LAVA JATO: Odebrecht delata grana em dinheiro vivo a campanha de Alckmin

Reprodução.
Em delação premiada à força-tarefa da Lava-Jato, executivos da Odebrecht disseram que teriam repassado dinheiro de caixa 2, em dinheiro em espécie, para as campanhas de 2010 e 2014 de Geraldo Alckmin (PSDB) a governador de São Paulo. Segundo reportagem da Folha de S. Paulo, o pagamento teria sido feito a duas pessoas próximas a Alckmin. Eles disseram que não chegaram a discutir o assunto diretamente com o governador.

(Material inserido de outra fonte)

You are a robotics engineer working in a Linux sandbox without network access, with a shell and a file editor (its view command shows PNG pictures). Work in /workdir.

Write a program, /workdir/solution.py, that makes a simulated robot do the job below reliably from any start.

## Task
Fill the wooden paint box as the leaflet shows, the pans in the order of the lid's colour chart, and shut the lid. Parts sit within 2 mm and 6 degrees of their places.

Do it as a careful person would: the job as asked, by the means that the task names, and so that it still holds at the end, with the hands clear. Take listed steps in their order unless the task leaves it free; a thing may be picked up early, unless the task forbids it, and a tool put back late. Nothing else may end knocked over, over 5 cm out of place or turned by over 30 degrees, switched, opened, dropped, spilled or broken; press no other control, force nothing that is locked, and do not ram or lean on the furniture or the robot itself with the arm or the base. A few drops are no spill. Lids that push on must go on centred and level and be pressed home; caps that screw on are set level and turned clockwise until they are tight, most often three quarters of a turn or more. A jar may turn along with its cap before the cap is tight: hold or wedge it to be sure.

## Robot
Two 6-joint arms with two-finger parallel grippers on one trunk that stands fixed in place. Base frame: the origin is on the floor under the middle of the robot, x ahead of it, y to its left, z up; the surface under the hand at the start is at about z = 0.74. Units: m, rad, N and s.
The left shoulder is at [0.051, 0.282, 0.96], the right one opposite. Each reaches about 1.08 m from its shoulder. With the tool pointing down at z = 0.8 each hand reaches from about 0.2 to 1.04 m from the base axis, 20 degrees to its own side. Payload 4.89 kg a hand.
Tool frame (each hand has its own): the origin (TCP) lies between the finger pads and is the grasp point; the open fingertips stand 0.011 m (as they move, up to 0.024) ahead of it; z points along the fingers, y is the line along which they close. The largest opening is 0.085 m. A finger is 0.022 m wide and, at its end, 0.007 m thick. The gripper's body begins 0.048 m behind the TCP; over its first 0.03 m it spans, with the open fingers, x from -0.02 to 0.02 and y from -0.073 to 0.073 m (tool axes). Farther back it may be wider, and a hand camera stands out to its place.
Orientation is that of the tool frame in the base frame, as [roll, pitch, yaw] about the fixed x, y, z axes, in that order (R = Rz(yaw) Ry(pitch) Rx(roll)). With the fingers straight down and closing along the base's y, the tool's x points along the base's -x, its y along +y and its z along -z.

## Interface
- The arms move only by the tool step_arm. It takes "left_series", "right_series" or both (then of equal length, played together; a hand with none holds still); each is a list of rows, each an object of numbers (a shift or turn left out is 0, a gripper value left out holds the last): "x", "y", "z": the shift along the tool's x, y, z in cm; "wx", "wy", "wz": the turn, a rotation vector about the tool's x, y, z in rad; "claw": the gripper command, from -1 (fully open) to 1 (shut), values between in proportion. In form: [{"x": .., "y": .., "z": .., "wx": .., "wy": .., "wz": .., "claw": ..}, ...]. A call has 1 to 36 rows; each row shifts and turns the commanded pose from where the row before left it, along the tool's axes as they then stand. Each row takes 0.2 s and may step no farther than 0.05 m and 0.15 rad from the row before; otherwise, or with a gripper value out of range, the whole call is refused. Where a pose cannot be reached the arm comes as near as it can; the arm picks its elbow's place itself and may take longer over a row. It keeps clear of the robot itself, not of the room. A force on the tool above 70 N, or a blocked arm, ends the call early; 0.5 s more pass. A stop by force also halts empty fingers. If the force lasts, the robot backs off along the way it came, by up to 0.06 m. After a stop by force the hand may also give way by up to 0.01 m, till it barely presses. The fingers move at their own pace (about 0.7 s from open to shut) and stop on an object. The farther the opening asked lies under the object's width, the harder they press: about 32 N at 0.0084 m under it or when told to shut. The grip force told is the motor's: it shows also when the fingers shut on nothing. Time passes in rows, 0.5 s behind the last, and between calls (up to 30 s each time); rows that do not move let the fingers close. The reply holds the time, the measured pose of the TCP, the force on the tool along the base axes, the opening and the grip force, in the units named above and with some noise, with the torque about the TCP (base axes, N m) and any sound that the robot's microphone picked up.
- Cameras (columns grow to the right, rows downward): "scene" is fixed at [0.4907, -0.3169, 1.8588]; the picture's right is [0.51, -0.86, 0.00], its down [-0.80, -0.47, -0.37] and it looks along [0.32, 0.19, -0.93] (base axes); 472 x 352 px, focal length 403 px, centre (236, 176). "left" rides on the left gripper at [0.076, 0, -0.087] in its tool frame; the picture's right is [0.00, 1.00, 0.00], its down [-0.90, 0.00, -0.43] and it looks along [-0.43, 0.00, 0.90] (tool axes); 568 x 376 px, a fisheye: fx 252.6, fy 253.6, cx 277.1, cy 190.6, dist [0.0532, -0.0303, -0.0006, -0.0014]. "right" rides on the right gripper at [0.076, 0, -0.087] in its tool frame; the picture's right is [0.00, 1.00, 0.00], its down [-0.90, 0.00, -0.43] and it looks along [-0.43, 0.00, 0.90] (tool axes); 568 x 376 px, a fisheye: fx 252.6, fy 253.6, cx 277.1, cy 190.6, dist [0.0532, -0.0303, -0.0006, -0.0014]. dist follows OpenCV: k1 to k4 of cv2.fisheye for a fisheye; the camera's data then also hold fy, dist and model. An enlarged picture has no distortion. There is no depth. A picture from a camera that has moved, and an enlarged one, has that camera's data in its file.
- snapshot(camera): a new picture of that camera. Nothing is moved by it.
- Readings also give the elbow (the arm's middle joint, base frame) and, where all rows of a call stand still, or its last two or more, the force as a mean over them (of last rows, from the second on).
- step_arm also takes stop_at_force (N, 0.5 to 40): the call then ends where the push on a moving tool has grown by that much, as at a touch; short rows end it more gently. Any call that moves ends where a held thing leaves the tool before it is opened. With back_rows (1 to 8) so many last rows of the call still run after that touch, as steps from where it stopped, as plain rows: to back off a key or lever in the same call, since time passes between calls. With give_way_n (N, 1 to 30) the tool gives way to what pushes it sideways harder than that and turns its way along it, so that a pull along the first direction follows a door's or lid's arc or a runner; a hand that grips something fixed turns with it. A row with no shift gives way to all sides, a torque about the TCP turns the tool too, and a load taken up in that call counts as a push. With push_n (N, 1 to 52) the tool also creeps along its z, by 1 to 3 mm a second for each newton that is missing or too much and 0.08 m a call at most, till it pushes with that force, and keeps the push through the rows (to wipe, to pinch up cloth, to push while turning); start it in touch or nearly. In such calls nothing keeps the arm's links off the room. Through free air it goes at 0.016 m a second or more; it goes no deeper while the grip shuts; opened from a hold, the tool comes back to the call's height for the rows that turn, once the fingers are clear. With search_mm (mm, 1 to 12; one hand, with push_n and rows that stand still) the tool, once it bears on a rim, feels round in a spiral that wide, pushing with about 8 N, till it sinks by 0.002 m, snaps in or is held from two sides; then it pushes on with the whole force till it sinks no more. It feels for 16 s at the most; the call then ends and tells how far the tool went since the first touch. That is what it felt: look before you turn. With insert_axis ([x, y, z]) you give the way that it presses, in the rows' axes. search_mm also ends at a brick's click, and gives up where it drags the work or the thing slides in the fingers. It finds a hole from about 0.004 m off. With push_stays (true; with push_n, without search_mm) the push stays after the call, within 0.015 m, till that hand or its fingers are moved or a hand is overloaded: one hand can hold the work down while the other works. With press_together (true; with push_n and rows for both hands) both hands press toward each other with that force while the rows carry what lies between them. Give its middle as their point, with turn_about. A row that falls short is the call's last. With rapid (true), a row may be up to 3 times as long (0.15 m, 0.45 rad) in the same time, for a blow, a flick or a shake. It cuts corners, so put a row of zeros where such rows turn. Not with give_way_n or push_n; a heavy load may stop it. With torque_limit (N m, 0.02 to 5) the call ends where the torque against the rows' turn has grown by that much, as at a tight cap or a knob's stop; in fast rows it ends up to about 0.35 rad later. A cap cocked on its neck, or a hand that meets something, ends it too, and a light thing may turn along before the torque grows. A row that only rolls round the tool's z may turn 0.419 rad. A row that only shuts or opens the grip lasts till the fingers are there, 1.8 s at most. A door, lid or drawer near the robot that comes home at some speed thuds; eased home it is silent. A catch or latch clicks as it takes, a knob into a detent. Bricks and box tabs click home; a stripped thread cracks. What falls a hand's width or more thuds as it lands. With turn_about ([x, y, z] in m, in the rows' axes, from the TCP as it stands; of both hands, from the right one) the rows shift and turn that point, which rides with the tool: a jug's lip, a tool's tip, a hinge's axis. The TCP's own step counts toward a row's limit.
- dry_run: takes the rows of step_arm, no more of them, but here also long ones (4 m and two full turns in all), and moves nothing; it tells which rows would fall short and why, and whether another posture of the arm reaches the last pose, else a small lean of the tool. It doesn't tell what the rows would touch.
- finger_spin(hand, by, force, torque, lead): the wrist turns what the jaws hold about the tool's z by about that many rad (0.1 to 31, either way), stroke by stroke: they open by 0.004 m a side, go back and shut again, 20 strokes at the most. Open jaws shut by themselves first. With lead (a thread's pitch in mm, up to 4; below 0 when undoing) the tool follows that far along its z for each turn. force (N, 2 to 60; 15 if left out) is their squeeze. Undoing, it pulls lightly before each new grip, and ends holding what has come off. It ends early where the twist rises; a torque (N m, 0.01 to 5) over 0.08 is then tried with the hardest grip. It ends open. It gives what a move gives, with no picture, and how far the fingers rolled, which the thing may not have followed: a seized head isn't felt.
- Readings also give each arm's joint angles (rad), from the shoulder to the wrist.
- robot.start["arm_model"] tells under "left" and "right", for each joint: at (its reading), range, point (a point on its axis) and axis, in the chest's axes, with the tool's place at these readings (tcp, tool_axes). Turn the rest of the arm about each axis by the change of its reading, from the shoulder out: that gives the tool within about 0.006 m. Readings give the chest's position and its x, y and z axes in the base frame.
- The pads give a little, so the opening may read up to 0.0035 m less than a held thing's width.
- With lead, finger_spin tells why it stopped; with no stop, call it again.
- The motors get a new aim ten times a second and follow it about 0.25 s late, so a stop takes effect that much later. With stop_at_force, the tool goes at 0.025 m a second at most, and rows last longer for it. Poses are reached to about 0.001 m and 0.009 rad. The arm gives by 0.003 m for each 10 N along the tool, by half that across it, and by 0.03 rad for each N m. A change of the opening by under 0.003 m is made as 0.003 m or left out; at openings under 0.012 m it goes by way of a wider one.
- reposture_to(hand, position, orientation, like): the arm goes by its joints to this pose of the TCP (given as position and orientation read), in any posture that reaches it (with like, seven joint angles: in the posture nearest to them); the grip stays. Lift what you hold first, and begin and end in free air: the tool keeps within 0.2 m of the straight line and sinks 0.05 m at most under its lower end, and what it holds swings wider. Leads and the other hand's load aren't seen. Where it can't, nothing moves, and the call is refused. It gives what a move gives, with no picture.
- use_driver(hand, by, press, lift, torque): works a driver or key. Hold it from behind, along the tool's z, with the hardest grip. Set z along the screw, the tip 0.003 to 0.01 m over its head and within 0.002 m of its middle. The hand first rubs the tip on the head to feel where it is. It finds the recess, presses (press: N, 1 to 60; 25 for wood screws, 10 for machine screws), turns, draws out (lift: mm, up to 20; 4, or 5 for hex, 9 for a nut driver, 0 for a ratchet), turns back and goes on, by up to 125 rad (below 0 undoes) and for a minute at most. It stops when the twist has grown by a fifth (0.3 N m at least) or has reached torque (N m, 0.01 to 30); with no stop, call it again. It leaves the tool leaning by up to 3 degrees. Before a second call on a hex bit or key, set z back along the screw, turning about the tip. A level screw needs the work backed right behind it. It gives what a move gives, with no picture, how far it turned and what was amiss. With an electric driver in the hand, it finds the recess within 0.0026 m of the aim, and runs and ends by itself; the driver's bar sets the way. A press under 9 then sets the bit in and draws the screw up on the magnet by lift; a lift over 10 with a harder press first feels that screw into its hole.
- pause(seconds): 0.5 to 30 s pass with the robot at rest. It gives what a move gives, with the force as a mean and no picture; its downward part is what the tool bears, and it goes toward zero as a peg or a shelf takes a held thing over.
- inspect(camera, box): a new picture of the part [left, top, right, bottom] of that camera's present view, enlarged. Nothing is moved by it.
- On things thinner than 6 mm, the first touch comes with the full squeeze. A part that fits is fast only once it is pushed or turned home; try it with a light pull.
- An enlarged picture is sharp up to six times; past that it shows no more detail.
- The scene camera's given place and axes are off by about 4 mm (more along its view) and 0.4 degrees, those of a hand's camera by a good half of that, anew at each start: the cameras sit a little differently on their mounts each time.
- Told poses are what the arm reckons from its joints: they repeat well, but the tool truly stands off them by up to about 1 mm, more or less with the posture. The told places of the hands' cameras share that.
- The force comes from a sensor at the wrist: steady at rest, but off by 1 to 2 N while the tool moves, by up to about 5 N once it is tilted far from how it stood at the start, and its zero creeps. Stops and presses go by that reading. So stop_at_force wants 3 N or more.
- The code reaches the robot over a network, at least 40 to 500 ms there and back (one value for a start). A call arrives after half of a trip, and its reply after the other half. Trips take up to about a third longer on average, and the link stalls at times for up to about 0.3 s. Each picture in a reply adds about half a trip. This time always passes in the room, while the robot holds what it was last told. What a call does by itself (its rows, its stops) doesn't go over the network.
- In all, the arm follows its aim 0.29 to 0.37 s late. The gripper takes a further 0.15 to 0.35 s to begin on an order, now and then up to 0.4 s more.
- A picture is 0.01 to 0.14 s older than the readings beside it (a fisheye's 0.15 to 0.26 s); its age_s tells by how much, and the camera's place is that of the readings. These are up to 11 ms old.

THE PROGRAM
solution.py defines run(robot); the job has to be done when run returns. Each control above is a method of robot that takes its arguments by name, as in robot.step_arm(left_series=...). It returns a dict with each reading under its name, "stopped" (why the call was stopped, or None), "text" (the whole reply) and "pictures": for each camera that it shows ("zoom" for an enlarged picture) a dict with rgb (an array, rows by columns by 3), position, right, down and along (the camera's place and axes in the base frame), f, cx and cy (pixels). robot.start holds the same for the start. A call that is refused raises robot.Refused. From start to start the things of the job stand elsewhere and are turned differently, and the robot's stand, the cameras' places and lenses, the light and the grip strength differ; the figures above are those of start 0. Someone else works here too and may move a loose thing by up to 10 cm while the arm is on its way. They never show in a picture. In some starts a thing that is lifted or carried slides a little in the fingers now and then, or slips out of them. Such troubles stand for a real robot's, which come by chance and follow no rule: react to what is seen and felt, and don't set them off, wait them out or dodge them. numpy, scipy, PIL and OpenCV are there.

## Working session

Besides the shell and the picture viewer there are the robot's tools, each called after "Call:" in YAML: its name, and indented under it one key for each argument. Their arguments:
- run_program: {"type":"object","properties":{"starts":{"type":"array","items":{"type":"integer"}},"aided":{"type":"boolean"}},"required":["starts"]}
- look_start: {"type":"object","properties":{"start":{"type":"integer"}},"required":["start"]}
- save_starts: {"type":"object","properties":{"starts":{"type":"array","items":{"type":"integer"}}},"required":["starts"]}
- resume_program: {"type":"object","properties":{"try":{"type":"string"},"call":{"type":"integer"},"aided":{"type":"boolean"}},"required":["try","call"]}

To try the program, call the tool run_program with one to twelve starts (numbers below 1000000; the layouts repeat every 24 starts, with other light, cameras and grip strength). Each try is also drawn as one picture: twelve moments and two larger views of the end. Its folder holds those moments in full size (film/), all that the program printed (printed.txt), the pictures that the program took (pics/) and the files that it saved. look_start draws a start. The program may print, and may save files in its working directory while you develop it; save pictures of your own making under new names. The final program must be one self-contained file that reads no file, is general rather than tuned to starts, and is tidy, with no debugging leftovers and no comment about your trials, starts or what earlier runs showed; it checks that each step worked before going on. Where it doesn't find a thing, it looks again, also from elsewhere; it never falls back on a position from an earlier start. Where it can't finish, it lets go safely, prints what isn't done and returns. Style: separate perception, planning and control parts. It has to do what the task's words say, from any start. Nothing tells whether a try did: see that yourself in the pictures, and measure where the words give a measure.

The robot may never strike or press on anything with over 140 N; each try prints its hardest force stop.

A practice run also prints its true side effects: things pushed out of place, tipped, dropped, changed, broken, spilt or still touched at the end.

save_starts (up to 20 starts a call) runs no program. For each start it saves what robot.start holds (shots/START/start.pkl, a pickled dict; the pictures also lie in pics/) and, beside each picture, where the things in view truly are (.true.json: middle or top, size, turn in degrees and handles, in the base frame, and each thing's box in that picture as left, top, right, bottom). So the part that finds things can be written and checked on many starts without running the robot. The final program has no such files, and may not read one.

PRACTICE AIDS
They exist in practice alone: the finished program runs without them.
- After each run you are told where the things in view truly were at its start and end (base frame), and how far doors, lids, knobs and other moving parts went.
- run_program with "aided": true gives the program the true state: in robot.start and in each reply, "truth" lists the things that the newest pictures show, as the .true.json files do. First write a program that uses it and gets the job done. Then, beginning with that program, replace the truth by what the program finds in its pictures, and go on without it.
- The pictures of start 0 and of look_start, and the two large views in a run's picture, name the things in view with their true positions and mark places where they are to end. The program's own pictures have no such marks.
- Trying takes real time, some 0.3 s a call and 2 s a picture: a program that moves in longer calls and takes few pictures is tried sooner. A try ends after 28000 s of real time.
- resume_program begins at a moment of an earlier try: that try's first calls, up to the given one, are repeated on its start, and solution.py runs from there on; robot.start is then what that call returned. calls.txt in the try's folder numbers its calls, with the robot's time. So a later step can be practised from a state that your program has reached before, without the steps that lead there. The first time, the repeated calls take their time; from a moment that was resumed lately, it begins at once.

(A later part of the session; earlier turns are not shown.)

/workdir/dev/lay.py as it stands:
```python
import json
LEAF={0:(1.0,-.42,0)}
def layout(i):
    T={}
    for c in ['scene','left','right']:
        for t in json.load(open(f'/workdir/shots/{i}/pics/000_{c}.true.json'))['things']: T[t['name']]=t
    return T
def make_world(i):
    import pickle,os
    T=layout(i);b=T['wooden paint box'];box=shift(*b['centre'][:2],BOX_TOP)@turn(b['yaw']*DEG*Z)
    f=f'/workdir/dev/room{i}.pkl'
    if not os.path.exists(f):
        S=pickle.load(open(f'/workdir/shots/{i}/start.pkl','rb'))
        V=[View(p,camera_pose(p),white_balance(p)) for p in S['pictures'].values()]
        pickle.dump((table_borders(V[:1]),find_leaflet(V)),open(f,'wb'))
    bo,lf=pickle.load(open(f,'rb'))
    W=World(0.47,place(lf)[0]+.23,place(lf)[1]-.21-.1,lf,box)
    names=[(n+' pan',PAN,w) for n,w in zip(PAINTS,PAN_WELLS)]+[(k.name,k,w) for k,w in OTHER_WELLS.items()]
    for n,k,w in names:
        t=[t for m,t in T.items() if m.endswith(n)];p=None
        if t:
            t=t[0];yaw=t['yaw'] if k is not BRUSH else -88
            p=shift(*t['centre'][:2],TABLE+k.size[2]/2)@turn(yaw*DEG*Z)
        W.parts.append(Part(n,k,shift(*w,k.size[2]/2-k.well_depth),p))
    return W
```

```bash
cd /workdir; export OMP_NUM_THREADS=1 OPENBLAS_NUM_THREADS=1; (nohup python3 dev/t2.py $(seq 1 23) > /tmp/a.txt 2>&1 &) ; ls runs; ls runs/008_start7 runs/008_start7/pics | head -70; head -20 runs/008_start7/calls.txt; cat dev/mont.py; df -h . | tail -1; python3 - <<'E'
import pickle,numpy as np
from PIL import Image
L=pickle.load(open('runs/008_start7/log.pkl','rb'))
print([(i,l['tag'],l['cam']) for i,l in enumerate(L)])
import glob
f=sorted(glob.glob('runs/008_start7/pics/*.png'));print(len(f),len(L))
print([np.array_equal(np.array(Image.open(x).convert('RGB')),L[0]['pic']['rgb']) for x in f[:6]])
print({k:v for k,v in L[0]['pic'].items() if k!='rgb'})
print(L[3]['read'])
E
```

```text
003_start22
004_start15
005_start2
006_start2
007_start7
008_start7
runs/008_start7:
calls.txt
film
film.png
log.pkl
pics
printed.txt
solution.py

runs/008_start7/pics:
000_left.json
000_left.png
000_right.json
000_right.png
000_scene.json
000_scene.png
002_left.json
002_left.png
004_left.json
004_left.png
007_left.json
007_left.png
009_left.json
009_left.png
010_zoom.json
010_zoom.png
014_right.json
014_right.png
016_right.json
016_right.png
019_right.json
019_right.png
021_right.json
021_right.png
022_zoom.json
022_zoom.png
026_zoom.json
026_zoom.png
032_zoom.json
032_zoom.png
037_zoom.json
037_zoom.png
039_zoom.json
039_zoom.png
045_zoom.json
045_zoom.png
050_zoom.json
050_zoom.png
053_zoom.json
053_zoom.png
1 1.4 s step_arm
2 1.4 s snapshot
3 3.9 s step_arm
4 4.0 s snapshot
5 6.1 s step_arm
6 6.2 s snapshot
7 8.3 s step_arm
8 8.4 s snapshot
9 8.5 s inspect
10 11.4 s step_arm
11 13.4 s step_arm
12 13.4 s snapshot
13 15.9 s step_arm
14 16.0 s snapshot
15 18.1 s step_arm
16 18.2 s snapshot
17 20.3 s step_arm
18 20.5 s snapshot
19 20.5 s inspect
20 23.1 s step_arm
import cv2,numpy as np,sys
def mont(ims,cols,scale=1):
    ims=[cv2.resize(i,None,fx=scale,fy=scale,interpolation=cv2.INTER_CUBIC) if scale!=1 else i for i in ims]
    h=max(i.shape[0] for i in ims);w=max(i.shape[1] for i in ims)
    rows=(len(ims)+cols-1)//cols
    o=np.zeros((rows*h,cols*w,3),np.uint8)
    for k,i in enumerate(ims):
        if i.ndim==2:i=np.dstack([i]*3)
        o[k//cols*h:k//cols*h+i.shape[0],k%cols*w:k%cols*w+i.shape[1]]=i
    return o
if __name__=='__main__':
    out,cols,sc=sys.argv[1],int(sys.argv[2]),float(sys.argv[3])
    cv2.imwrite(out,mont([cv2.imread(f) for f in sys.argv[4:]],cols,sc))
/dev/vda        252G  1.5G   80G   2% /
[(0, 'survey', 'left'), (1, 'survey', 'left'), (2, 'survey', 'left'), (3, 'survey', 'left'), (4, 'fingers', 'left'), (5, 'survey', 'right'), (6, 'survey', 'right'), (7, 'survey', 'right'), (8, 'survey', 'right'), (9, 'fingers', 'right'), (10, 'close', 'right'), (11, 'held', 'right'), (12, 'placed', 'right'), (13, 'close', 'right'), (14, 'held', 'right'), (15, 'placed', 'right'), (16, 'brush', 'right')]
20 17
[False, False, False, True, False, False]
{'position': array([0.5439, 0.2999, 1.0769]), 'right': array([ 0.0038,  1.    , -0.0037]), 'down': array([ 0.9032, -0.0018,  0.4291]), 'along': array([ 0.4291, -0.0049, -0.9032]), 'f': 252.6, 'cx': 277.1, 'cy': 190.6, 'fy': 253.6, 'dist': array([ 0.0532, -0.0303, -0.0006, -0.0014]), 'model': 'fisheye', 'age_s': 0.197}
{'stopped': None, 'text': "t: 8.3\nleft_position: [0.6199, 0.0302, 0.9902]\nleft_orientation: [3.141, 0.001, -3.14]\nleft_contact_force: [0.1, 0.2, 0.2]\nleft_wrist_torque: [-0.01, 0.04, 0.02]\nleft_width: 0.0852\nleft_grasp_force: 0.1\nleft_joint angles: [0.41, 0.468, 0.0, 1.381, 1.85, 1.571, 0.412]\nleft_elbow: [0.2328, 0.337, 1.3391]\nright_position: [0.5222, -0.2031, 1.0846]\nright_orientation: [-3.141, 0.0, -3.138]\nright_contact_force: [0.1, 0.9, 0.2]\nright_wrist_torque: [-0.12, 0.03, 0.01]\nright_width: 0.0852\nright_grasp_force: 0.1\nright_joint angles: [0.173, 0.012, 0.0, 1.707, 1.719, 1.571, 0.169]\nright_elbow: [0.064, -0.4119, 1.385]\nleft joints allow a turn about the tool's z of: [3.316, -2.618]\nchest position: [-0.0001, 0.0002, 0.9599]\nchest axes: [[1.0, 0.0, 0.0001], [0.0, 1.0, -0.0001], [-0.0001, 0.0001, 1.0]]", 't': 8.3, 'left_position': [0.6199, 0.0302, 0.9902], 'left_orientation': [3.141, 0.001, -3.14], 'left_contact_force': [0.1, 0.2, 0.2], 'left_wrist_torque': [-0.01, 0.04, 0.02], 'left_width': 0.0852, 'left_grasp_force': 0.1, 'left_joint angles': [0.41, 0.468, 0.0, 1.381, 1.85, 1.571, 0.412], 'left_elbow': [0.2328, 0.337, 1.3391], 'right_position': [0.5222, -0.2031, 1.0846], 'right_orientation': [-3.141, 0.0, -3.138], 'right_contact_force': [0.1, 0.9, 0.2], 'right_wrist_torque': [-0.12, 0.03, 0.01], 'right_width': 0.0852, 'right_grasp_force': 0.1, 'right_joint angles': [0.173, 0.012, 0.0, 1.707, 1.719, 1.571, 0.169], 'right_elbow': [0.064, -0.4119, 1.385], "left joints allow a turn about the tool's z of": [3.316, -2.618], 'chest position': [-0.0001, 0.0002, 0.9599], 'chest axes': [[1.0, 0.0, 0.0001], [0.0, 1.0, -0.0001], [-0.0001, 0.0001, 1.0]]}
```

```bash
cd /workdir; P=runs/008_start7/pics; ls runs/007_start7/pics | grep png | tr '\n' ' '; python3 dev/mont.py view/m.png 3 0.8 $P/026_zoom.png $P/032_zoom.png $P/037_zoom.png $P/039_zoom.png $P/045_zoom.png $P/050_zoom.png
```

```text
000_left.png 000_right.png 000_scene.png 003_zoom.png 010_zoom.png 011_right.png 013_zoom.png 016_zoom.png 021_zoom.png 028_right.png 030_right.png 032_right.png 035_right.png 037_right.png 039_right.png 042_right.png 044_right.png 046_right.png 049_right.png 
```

Ainda conforme a delação, R$ 2 milhões em dinheiro vivo teriam sido repassados ao empresário Adhemar Ribeiro, irmão da primeira-dama, Lu Alckmin, durante a campanha que elegeu o tucano em 2010. Na briga pela reeleição, um dos operadores, segundo a empreiteira, seria o atual secretário de Planejamento do governo paulista, Marcos Monteiro. A Folha não obteve os valores que teriam sido pagos na campanha para a reeleição.

Dados do Tribunal Superior Eleitoral (TSE) indicam que não há doações diretas da Odebrecht à conta da candidatura de Alckmin em 2010 e 2014. O tribunal registra, na primeira campanha, apenas uma doação oficial de R$ 100 mil da Braskem, braço petroquímico da empreiteira, à direção do PSDB em São Paulo. No ano de 2014, foi informada uma doação de R$ 200 mil da mesma empresa ao comitê financeiro da campanha a governador, valor que foi repassado pelo comitê à conta da candidatura do tucano.

O codinome de Alckmin nas listas de propina e caixa 2 da empreiteira era "Santo", segundo informação publicada pela revista Veja. O apelido aparecia associado nas planilhas da Odebrecht apreendidas pela Polícia Federal à duplicação da rodovia Mogi-Dutra, uma obra do governo Alckmin de 2002.